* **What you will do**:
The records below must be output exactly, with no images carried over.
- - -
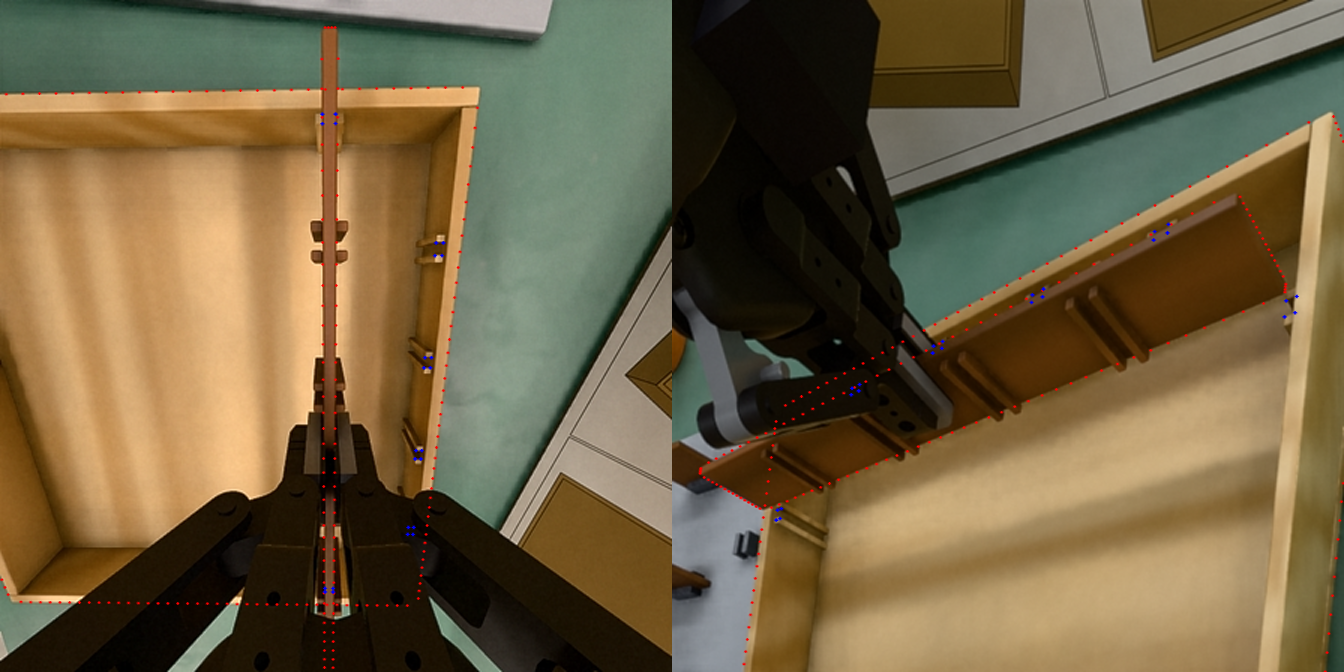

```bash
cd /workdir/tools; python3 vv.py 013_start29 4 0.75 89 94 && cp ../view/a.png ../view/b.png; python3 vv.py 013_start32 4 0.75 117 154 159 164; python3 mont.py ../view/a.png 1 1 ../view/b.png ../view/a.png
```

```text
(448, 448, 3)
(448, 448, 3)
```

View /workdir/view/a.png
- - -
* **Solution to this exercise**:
```bash
cd /workdir/tools; python3 vv.py 013_start29 4 0.75 89 94 && cp ../view/a.png ../view/b.png; python3 vv.py 013_start32 4 0.75 117 154 159 164; python3 mont.py ../view/a.png 1 1 ../view/b.png ../view/a.png
```

```text
(448, 448, 3)
(448, 448, 3)
```

View /workdir/view/a.png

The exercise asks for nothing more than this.